Juliadi Radar Bali • Selasa, 17 September 2024 | 13:11 WIB
PENCARIAN DI HUTAN : Anggota Polres Tabanan melakukan pencarian korban WNA Prancis yang hilang di Gunung Batukaru.   (Foto Polsek Pupuan Tabanan untuk Radar Bali)
PENCARIAN DI HUTAN : Anggota Polres Tabanan melakukan pencarian korban WNA Prancis yang hilang di Gunung Batukaru. (Foto Polsek Pupuan Tabanan untuk Radar Bali)

TABANAN, Radar Bali.id – Hilangnya remaja asal Prancis berinisial Txibo, 14,  yang tersesat di Gunung Batukaru masih menjadi misteri.

Kepolisian Polres Tabanan dengan tim gabungan ternyata masih melakukan pencarian terhadap korban yang hilang. 

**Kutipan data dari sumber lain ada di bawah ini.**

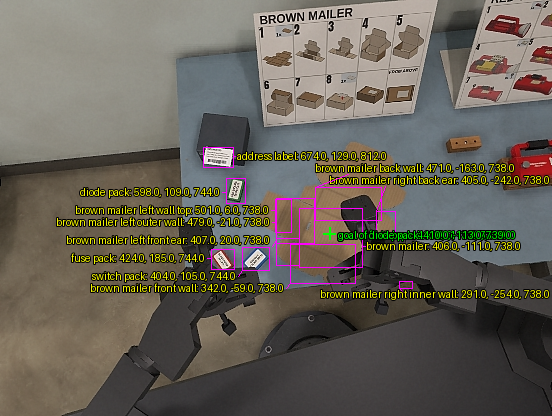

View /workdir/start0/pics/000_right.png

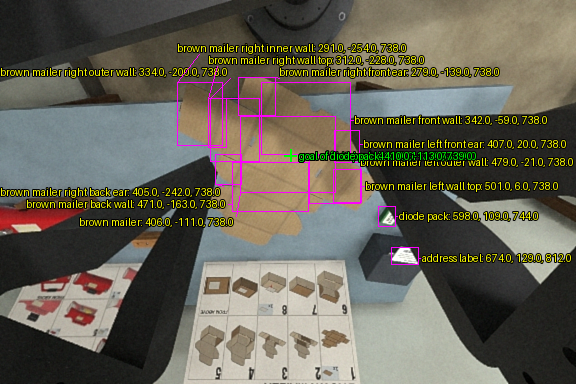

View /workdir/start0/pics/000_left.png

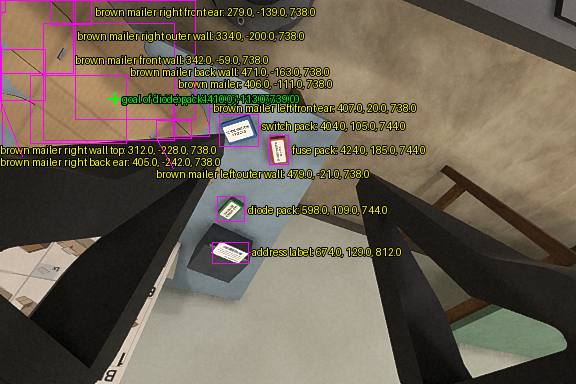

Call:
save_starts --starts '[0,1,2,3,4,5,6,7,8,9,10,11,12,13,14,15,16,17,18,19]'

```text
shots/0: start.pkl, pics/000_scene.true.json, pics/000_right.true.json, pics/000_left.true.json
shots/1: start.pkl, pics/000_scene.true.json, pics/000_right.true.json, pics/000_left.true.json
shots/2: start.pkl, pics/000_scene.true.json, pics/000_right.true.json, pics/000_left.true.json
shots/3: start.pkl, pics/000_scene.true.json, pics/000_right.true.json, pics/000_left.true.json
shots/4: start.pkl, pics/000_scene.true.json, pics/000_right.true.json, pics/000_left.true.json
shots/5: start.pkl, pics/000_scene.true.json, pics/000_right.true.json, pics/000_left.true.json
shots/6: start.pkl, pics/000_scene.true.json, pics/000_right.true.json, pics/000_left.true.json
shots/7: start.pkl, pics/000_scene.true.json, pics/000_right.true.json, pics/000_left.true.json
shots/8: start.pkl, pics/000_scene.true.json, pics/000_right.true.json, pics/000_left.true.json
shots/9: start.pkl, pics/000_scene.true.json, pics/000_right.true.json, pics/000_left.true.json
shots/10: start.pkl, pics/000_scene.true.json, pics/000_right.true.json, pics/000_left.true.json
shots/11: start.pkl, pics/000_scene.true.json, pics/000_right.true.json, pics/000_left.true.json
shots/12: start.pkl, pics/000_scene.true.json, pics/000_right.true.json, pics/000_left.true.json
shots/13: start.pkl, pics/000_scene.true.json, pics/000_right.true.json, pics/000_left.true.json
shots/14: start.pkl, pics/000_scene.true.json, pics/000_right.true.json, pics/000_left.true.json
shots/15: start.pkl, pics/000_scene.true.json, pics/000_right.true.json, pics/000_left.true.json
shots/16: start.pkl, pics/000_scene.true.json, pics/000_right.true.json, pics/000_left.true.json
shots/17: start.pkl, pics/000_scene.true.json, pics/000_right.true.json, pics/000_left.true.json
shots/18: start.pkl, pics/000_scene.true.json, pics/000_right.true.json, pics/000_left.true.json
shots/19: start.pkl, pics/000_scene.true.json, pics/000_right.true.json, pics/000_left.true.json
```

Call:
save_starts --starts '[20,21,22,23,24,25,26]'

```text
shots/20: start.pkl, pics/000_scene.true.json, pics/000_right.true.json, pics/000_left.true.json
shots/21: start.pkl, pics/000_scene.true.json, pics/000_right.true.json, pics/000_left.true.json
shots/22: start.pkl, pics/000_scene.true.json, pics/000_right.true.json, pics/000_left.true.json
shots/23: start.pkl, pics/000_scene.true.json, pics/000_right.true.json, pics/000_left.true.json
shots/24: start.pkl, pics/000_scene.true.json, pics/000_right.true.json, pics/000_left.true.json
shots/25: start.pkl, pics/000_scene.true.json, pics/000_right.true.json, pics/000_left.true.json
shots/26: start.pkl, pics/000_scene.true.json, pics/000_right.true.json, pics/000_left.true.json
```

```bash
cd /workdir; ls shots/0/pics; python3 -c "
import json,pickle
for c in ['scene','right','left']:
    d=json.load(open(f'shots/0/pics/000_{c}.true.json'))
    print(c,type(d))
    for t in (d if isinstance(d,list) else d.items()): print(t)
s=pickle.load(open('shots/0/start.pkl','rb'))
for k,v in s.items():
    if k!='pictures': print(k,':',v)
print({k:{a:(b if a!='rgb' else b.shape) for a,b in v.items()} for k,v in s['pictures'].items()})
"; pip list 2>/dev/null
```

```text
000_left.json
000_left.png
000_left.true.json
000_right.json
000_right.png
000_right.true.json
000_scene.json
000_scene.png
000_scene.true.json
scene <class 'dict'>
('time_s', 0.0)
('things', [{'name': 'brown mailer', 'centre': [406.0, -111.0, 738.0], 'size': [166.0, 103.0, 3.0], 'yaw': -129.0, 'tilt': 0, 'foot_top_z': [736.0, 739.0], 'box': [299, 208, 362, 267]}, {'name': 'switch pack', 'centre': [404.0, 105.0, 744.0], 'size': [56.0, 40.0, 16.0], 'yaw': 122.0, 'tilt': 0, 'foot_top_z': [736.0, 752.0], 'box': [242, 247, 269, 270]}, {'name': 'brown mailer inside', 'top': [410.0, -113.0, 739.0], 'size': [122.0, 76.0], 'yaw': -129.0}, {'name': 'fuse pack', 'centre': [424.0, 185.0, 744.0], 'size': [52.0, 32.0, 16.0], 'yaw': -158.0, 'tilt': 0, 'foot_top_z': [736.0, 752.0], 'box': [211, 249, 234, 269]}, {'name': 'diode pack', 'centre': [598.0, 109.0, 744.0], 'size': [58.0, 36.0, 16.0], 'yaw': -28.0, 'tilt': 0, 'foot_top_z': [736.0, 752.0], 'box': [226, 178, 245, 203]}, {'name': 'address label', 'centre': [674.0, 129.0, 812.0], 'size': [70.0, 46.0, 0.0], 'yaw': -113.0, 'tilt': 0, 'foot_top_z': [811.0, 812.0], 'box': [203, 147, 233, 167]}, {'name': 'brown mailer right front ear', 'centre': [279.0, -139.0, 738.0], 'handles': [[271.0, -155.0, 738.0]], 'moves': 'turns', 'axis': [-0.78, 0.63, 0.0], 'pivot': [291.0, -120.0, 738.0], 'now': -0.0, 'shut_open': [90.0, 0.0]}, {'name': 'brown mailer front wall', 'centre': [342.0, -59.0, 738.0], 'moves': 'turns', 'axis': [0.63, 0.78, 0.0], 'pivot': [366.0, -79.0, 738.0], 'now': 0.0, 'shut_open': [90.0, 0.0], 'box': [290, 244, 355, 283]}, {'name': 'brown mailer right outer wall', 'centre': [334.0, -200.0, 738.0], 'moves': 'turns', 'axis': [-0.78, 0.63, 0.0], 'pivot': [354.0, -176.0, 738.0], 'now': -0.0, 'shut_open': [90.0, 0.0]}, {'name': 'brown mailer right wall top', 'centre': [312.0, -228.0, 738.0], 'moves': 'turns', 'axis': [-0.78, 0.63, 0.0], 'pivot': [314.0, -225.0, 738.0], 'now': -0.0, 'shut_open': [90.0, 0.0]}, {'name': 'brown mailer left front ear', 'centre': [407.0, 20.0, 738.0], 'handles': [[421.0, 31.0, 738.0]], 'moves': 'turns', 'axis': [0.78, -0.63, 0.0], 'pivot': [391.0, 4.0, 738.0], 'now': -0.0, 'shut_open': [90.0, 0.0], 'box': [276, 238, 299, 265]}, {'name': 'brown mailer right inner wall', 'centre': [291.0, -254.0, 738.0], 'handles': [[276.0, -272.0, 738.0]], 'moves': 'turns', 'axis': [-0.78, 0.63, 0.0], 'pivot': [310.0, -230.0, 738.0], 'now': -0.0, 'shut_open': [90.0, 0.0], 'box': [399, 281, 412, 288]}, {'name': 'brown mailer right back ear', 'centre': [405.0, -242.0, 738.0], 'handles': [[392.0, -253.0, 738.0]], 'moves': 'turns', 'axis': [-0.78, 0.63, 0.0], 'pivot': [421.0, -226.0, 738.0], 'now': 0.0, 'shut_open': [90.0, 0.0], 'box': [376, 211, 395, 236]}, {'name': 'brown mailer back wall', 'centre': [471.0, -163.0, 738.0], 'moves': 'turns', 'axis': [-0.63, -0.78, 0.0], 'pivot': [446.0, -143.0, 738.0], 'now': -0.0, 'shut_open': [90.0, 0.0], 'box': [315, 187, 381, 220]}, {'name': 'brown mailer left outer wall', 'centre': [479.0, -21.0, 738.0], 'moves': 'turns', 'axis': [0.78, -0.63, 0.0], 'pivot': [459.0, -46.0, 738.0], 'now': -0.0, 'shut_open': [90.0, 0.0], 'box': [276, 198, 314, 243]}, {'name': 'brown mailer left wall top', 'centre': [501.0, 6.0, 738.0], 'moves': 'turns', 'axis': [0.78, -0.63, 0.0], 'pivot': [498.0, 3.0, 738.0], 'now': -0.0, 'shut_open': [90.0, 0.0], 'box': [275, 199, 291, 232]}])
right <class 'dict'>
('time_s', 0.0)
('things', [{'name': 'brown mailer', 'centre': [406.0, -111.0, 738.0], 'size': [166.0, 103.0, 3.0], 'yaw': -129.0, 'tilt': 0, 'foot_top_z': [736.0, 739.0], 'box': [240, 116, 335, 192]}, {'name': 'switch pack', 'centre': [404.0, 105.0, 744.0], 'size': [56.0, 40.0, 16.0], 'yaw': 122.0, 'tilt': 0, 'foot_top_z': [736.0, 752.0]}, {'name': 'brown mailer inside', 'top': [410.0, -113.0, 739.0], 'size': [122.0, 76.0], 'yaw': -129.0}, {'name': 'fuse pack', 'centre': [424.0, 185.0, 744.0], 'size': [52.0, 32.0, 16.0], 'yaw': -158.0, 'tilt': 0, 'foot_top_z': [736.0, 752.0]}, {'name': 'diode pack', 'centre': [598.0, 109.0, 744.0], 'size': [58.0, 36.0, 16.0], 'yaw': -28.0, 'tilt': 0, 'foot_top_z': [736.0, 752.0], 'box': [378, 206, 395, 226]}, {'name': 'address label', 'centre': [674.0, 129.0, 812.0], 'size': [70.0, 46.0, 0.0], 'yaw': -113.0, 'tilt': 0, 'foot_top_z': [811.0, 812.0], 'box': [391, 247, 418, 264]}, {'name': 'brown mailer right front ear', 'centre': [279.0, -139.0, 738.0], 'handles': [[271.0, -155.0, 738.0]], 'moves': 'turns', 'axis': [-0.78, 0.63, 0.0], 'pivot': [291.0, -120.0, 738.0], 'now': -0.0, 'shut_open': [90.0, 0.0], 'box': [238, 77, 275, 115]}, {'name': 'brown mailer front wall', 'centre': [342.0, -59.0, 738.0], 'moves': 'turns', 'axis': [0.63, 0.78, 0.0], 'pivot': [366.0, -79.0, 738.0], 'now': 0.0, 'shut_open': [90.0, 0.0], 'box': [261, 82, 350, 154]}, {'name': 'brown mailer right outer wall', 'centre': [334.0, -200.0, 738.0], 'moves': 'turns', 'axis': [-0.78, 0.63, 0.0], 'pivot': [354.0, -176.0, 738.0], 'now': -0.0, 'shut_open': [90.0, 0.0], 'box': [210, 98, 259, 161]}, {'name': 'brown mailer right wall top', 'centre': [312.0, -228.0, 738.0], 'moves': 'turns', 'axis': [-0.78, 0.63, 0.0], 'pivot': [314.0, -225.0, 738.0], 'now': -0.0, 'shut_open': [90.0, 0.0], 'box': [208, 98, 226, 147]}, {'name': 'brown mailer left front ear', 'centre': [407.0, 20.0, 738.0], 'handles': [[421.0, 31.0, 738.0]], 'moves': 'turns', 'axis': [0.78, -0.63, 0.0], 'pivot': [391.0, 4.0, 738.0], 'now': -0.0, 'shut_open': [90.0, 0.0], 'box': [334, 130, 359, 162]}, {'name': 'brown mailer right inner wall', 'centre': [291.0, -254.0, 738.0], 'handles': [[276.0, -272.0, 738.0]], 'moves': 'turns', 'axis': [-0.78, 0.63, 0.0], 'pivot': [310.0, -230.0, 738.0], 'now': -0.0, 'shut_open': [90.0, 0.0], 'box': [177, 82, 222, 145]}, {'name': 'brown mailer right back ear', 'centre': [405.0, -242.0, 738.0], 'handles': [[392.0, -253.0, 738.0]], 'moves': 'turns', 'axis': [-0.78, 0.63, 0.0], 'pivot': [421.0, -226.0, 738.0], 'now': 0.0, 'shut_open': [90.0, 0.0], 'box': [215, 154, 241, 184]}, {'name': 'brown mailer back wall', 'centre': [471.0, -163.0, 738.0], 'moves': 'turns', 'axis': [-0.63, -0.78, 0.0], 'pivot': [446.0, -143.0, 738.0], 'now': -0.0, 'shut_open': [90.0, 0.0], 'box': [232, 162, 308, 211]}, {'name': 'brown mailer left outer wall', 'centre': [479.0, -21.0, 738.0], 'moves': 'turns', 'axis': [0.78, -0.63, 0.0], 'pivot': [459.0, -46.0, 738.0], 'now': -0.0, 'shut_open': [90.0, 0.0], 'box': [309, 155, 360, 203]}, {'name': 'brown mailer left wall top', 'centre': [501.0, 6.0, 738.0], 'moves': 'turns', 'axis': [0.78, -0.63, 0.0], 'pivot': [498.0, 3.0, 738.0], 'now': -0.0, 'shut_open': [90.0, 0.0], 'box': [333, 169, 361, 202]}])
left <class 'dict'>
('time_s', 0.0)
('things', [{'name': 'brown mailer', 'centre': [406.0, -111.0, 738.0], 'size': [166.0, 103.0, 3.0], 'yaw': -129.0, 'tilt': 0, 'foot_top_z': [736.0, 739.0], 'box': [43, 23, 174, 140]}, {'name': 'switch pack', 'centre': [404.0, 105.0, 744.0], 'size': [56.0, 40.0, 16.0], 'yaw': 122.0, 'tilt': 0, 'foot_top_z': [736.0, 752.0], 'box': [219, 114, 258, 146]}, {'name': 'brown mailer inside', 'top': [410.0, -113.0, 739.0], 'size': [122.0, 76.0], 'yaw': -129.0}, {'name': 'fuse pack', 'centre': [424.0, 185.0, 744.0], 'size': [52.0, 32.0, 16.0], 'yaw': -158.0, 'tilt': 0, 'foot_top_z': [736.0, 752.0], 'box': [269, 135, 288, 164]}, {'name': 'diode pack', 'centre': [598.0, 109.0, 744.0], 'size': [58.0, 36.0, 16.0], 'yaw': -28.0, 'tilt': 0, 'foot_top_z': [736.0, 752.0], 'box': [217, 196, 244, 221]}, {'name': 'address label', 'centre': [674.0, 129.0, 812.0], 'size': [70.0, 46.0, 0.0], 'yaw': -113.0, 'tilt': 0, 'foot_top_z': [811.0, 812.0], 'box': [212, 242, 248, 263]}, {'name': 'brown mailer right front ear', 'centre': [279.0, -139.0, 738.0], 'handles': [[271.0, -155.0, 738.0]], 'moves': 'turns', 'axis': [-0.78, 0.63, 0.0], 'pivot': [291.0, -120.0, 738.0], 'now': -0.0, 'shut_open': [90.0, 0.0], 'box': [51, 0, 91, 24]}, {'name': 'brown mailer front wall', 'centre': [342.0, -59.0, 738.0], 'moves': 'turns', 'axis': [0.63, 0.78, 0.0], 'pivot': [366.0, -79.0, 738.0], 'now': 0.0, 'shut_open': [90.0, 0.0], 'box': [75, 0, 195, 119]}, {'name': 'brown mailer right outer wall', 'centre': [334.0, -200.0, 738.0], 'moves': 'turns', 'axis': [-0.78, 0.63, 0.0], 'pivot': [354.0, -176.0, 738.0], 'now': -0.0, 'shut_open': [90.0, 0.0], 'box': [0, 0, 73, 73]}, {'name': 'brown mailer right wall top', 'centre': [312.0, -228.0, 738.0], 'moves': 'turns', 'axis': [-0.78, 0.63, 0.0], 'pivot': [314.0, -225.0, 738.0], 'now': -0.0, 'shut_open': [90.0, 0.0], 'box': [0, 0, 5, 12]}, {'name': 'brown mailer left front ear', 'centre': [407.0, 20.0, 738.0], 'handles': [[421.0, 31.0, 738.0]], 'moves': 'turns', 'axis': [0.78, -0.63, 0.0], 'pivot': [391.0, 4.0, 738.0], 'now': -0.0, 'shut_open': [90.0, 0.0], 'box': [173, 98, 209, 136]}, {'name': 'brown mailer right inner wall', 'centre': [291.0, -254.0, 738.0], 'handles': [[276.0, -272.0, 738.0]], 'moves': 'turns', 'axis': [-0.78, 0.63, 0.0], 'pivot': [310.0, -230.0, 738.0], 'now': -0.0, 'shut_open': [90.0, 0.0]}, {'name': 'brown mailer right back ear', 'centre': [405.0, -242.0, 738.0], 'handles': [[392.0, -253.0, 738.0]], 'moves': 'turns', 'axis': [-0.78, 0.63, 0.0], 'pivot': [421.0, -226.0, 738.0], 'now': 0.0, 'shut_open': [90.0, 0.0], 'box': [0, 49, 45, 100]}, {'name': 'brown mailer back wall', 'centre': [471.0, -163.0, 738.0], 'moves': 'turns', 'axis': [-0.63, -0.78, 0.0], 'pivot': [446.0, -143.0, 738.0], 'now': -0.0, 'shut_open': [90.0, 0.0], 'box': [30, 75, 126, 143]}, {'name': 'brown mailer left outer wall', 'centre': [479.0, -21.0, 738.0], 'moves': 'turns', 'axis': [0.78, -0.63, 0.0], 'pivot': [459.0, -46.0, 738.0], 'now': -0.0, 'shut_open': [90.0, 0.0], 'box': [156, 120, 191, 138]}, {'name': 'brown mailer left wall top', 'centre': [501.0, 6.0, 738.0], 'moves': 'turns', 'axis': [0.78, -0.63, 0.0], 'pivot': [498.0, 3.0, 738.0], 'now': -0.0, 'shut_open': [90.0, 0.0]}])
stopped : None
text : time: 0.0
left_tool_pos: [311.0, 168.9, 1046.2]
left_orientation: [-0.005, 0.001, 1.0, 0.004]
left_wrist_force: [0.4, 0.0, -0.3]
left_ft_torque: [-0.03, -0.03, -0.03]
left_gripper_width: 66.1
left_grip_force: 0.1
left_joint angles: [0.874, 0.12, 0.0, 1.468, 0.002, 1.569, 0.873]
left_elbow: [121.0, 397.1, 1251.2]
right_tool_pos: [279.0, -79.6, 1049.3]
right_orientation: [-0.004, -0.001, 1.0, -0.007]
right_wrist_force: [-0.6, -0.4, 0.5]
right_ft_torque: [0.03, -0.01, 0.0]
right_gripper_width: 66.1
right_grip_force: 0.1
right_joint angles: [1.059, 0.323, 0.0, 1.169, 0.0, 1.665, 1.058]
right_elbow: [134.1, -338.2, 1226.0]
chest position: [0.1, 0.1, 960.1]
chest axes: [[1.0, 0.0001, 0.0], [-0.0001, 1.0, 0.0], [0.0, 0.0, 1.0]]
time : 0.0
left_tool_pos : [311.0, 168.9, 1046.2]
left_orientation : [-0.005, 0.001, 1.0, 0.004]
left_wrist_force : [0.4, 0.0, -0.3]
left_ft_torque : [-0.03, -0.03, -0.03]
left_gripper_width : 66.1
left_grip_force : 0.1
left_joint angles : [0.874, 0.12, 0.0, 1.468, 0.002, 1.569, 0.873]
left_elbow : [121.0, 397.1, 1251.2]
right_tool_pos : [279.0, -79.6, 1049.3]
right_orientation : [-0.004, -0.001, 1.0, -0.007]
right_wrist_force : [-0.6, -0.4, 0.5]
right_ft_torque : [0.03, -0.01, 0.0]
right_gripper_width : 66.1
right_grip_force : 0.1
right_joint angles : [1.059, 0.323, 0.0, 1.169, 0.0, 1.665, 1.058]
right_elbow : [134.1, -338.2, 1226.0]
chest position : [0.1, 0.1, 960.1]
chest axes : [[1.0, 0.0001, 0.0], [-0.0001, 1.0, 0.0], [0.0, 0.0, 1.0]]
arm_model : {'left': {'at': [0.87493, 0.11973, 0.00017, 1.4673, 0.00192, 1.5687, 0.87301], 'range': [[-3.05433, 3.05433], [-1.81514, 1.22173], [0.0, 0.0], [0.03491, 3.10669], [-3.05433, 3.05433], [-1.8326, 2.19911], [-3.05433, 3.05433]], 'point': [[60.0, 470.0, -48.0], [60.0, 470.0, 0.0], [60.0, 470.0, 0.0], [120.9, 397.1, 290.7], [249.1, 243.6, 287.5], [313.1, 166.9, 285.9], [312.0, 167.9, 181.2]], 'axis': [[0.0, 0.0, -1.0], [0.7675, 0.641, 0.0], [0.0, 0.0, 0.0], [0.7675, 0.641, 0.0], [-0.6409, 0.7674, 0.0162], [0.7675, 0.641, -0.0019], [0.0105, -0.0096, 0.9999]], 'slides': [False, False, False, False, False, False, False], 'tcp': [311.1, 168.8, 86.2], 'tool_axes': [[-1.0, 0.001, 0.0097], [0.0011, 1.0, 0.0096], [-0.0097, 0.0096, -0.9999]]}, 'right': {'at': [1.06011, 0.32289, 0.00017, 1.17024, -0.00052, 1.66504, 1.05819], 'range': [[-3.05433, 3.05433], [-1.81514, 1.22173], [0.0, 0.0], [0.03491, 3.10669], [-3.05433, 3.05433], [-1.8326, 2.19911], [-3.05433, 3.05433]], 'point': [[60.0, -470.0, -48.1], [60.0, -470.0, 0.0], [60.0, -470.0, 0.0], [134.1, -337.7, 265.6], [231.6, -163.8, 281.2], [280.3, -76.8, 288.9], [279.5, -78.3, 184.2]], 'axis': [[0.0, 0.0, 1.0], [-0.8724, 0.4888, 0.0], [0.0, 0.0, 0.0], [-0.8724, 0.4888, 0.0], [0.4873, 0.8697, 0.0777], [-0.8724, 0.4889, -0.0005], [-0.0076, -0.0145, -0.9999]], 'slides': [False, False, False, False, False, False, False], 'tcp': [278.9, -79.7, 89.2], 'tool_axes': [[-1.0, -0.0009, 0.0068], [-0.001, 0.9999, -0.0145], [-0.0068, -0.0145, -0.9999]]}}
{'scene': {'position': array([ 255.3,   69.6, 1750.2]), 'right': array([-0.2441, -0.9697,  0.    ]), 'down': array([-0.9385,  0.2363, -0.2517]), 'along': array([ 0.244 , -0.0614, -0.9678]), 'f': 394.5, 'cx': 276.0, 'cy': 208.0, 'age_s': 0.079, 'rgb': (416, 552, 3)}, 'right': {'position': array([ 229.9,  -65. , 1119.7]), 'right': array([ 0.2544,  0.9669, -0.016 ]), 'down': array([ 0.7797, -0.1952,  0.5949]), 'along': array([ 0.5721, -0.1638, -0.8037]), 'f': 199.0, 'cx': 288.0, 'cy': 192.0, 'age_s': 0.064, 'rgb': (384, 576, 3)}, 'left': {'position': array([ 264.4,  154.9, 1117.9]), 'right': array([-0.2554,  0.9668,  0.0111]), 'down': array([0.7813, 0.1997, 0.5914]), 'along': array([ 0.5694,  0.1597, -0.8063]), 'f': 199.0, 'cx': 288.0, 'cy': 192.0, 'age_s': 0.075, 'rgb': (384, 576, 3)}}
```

Pencarian kembali dilakukan setelah adanya permintaan dari pihak keluarga korban. Laporan terakhir terhadap pencarian WNA asal Perancis pada Senin (16/9/2024) dengan tim pencarian menelusuri melalui jalur Desa Belimbing, Kecamatan Pupuan.

 Baca Juga: Ketika Pencarian Pendaki Gunung Batukaru Asal Prancis Masih Nihil : Turunkan Anjing Pelacak hingga Drone pun Belum Ada Hasil

“Sampai hari ini personel gabungan melaksanakan penyisiran lewat jalur Mekori menuju Pura Batur Sigihan yang ketinggiannya sekitar 790 mdpl,” ujar Kapolsek Pupuan, AKP I Wayan Sudiarba, Senin (16/9/2024).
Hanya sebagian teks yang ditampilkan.